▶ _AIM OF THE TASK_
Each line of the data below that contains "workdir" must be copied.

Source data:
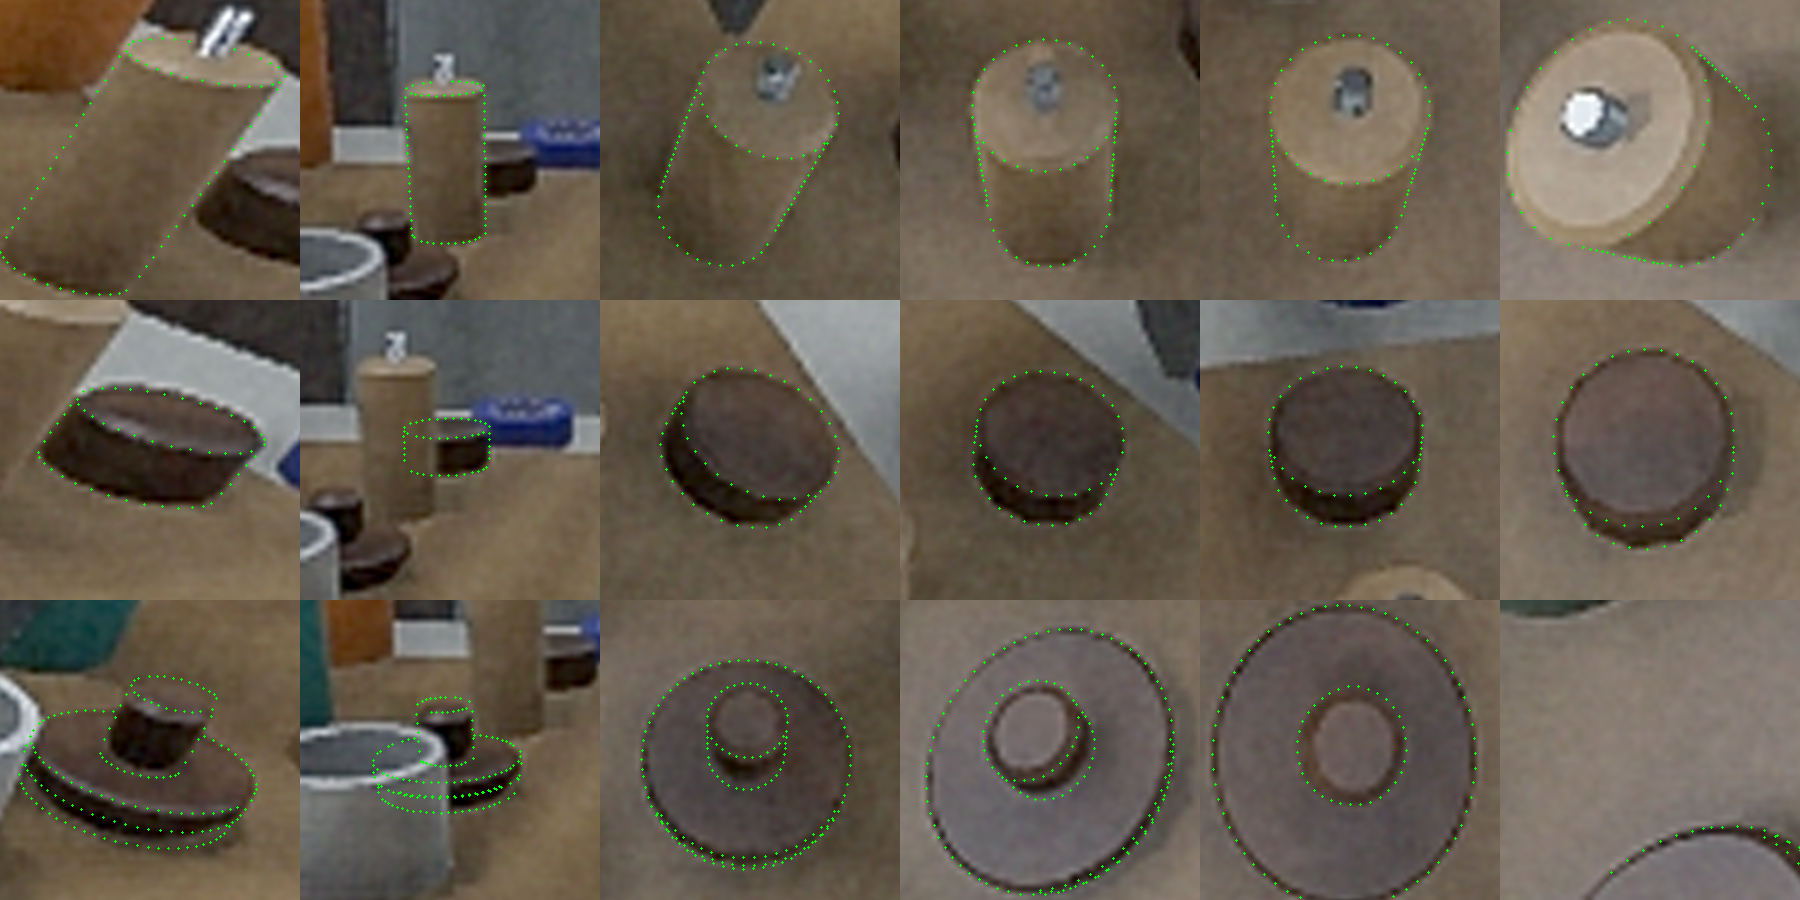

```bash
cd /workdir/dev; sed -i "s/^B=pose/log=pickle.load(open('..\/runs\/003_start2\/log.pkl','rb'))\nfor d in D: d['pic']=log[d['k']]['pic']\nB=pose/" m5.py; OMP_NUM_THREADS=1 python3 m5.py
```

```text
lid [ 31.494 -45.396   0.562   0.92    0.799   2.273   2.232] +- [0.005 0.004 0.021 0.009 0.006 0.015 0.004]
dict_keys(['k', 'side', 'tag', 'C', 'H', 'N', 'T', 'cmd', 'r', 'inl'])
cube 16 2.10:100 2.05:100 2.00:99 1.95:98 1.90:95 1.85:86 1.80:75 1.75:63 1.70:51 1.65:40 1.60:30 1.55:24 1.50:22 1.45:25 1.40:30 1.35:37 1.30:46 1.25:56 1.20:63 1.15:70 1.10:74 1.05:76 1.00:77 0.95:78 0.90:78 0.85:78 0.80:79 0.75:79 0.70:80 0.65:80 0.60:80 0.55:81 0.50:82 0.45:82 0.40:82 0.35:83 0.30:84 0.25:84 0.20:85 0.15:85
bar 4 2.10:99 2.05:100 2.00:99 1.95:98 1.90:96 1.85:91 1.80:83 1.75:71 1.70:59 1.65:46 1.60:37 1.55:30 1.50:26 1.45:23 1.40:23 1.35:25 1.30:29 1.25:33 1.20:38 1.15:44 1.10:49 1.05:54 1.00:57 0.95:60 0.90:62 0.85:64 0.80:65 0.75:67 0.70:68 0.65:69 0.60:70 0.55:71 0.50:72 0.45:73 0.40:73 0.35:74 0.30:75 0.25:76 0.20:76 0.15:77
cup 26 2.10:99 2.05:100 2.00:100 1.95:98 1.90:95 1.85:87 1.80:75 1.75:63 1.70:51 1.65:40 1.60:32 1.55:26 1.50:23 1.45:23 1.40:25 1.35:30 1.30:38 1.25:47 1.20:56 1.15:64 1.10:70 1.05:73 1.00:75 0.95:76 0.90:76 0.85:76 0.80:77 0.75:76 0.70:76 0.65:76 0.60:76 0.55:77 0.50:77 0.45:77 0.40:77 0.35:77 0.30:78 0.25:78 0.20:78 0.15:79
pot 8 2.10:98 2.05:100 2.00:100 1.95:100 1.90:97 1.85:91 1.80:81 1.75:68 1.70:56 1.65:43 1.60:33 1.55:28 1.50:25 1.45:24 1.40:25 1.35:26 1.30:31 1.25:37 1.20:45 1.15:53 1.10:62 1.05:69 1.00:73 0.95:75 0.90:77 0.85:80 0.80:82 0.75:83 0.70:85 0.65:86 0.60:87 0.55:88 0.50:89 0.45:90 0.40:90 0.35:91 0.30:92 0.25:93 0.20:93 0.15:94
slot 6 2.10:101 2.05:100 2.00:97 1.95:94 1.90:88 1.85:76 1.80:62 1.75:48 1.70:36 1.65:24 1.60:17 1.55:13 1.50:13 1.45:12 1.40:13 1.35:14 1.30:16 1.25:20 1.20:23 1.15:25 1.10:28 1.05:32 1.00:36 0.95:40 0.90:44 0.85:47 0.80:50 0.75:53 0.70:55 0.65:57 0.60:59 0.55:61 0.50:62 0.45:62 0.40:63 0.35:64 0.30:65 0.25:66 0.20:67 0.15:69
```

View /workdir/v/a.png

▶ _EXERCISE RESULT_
cd /workdir/dev; sed -i "s/^B=pose/log=pickle.load(open('..\/runs\/003_start2\/log.pkl','rb'))\nfor d in D: d['pic']=log[d['k']]['pic']\nB=pose/" m5.py; OMP_NUM_THREADS=1 python3 m5.py
View /workdir/v/a.png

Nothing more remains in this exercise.